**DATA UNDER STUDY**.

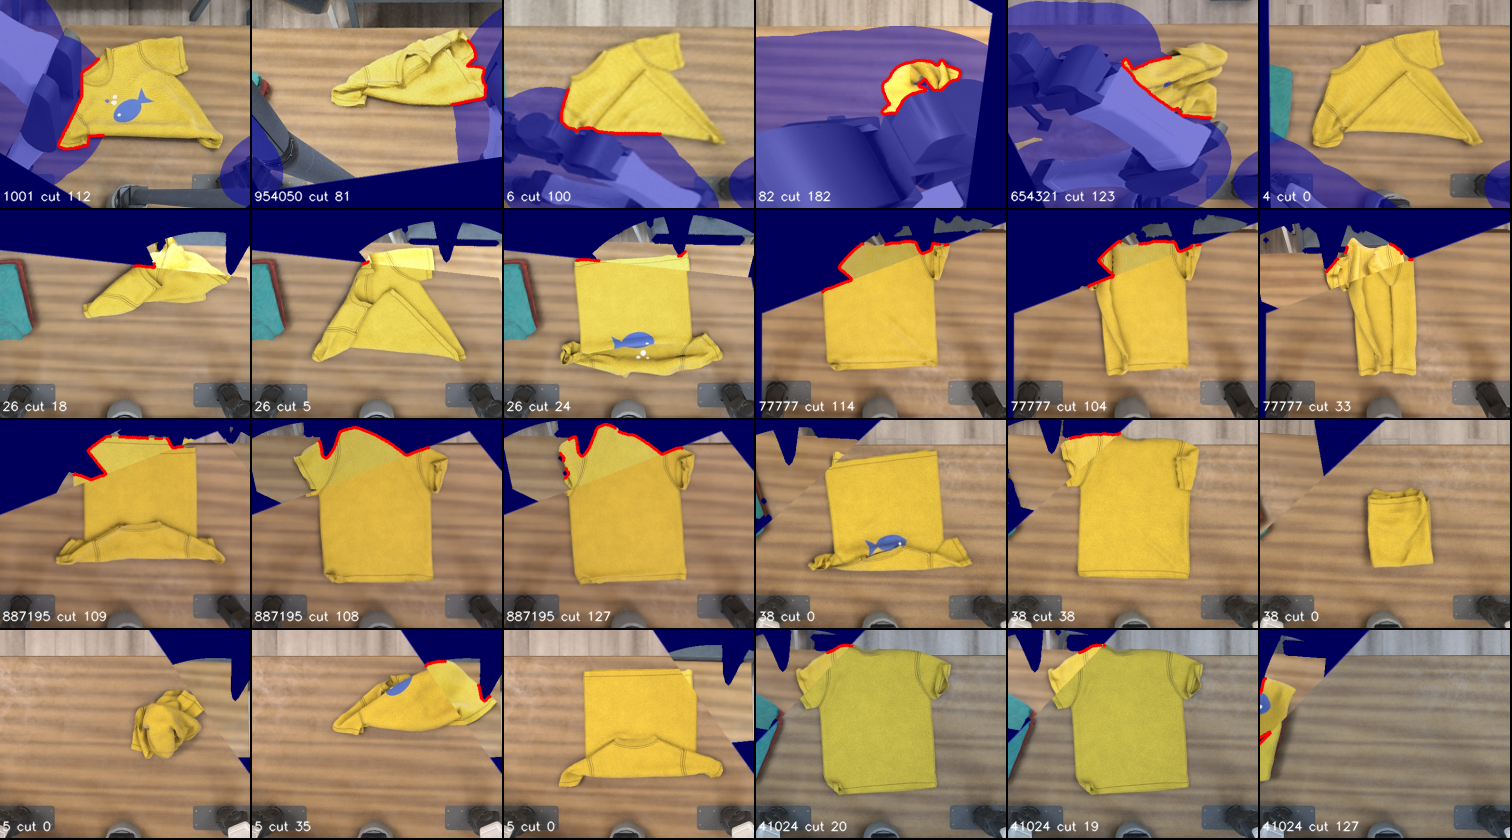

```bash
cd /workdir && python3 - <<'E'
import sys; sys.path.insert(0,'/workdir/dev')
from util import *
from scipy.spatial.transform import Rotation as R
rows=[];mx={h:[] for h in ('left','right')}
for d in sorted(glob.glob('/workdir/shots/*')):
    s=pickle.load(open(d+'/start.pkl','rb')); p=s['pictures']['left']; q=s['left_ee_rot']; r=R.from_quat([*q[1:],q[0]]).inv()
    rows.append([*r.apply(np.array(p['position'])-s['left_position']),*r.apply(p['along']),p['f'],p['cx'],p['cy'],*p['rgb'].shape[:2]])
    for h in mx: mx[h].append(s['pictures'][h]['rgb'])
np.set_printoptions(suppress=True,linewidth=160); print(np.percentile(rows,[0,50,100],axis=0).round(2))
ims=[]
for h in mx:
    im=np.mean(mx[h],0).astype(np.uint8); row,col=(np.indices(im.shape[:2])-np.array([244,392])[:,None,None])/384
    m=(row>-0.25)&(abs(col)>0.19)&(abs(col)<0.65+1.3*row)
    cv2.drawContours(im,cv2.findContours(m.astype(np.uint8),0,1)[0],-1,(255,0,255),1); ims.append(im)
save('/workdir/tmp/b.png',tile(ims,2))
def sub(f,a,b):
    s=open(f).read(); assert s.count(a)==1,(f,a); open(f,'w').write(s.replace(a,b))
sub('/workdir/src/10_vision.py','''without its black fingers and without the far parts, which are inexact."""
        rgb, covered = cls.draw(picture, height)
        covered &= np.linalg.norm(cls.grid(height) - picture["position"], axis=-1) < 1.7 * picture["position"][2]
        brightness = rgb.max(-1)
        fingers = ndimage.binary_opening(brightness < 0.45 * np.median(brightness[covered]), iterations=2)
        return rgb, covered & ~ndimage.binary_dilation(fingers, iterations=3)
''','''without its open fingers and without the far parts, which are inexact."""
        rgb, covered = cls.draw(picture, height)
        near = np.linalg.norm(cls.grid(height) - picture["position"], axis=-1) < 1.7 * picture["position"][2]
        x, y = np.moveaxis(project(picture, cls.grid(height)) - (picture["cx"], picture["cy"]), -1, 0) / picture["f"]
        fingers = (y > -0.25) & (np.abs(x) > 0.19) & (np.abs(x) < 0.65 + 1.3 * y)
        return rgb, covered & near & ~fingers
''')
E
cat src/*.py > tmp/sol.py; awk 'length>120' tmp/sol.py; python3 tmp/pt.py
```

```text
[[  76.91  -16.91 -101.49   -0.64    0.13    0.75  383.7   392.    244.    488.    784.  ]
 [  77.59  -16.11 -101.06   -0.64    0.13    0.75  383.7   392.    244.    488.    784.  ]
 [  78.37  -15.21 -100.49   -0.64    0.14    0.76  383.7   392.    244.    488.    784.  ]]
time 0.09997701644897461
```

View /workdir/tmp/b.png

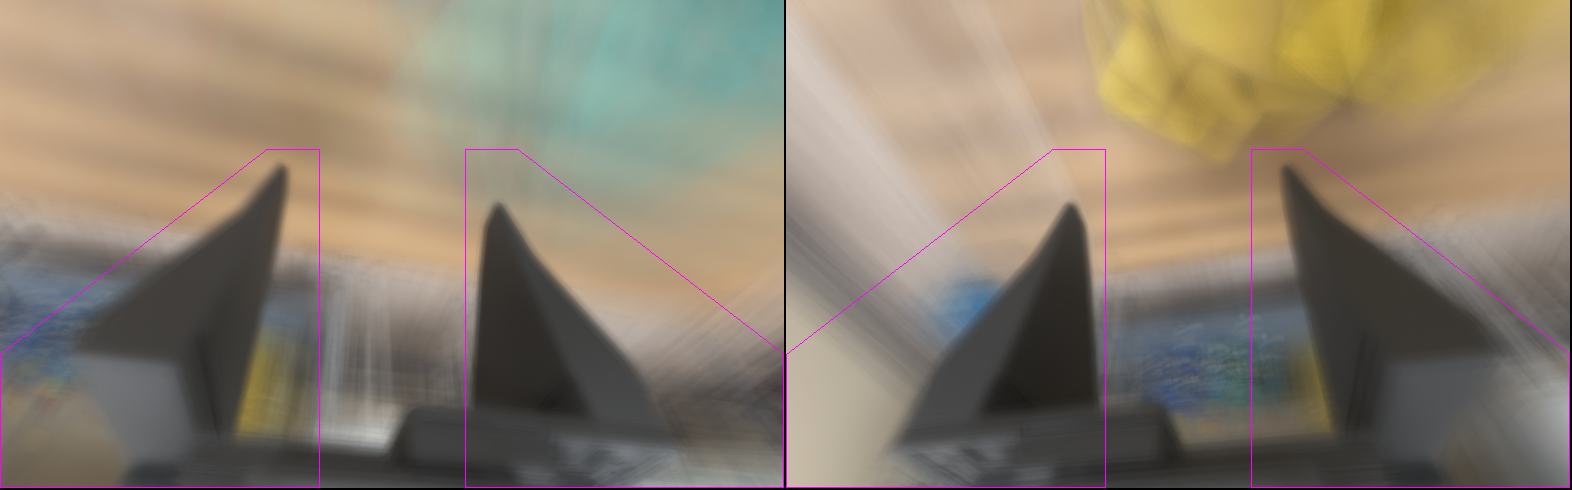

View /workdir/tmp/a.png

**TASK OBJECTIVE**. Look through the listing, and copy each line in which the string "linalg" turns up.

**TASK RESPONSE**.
        covered &= np.linalg.norm(cls.grid(height) - picture["position"], axis=-1) < 1.7 * picture["position"][2]
        near = np.linalg.norm(cls.grid(height) - picture["position"], axis=-1) < 1.7 * picture["position"][2]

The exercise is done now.